Canada will cease air strikes against ISIS by the end of this month but will triple its troops in Iraq to train Kurdish forces fighting the Islamic terror group.
Prime Minister Justin Trudeau said that Canada will withdraw six CF-18 fighter jets by 22 February, but will retain two surveillance planes.
Canadian Armed Forces members in the coalition mission will be increased from 600 to around 830, while the current 69 ground training troops will be tripled.

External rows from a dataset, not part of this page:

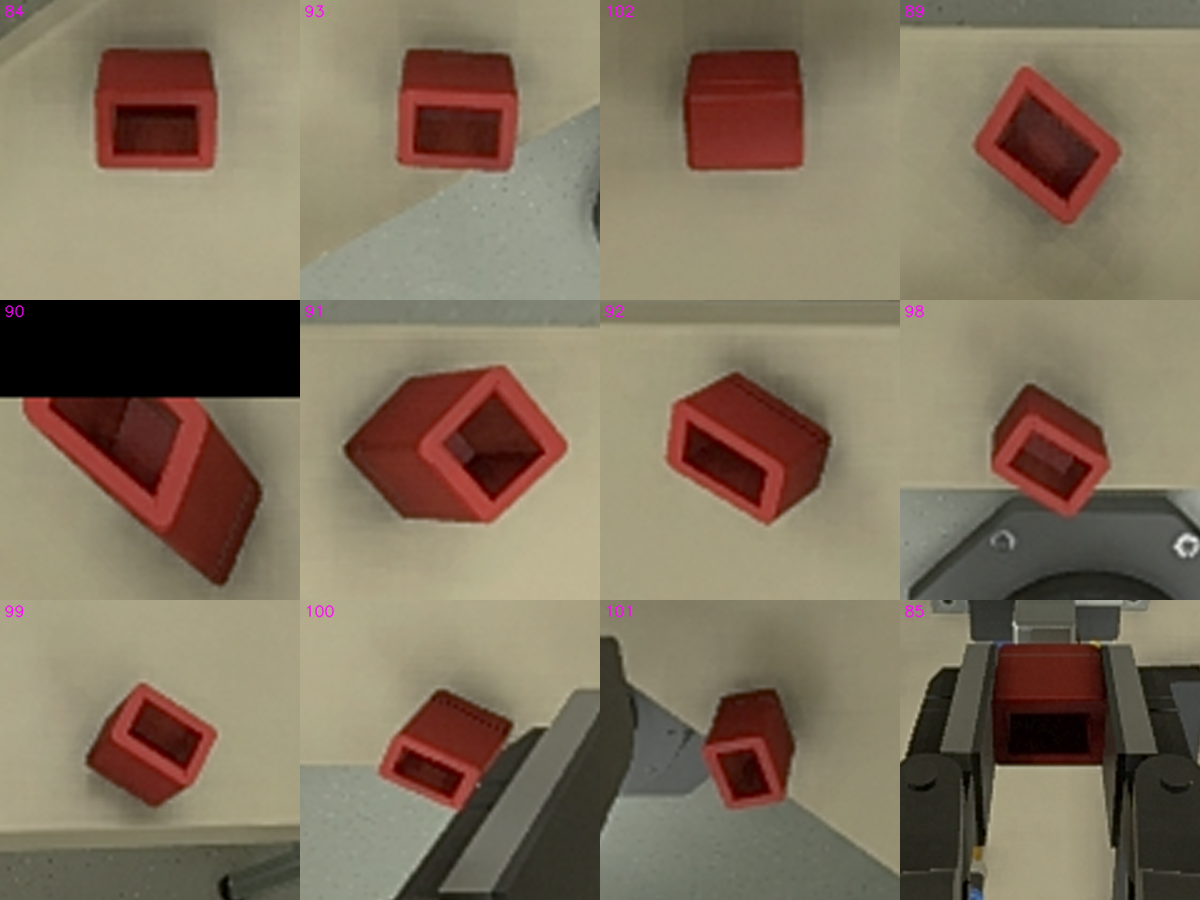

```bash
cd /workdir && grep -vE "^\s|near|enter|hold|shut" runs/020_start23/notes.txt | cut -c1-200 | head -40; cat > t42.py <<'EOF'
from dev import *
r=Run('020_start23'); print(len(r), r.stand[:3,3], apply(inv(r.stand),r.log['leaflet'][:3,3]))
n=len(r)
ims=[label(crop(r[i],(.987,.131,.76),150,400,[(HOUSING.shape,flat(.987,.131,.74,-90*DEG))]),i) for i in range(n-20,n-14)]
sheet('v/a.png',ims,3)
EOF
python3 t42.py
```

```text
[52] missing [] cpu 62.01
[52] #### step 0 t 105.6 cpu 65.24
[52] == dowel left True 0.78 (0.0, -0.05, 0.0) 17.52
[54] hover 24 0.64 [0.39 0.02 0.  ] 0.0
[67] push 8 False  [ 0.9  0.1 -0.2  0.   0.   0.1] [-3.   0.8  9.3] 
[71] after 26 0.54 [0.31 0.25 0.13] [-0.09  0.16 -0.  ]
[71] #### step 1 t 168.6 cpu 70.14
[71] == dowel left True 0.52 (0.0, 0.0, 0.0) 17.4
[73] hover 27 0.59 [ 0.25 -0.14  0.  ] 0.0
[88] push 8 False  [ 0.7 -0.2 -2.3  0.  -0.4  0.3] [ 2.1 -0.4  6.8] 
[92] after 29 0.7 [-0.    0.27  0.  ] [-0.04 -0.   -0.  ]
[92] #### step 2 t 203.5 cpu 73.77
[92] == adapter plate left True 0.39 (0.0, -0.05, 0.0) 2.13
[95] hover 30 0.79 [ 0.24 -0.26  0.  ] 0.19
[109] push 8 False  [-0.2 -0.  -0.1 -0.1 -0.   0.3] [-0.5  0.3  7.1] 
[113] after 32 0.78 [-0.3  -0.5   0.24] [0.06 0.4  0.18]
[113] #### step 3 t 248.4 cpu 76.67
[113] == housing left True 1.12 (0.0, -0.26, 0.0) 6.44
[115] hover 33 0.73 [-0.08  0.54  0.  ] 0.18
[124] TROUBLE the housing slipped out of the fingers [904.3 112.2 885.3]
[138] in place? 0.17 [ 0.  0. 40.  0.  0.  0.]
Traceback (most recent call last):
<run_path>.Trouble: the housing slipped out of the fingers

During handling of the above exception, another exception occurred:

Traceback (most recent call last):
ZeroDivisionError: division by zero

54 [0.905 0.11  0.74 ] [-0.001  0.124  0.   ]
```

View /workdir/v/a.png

The country will spend more than C$1.6bn over three years towards improving security, and providing humanitarian aid to the region.
Out of the total funds, C$264m will be utilised to extend the military mission in Iraq and Syria until March 31, 2017, $145m in non-military security efforts, $840m in humanitarian assistance, and $270m to strengthen the forces in Jordan and Lebanon.
Trudeau was quoted by The Guardian as saying: "I'm proud of the mission we've put forward.
"It's complete, it's robust.
"We will be supporting and empowering local forces to take their fight directly to ISIS, so that kilometre by kilometre, they can reclaim their homes, their land and their future."
The decision to stop air strikes is part of the poll promises made last year by Trudeau, who became the prime minister in November.
Trudeau's move is being criticised by the opposition, and is said to be against the public opinion.
Conservative opposition leader Rona Ambrose said: "This prime minister is taking a shameful step backward from our proud traditions by pulling our CF-18s and Canada out of a combat role against the greatest terror threat in the world."
Image: Canada will triple its ground training troops in Iraq. Photo: courtesy of National Defence and the Canadian Armed Forces.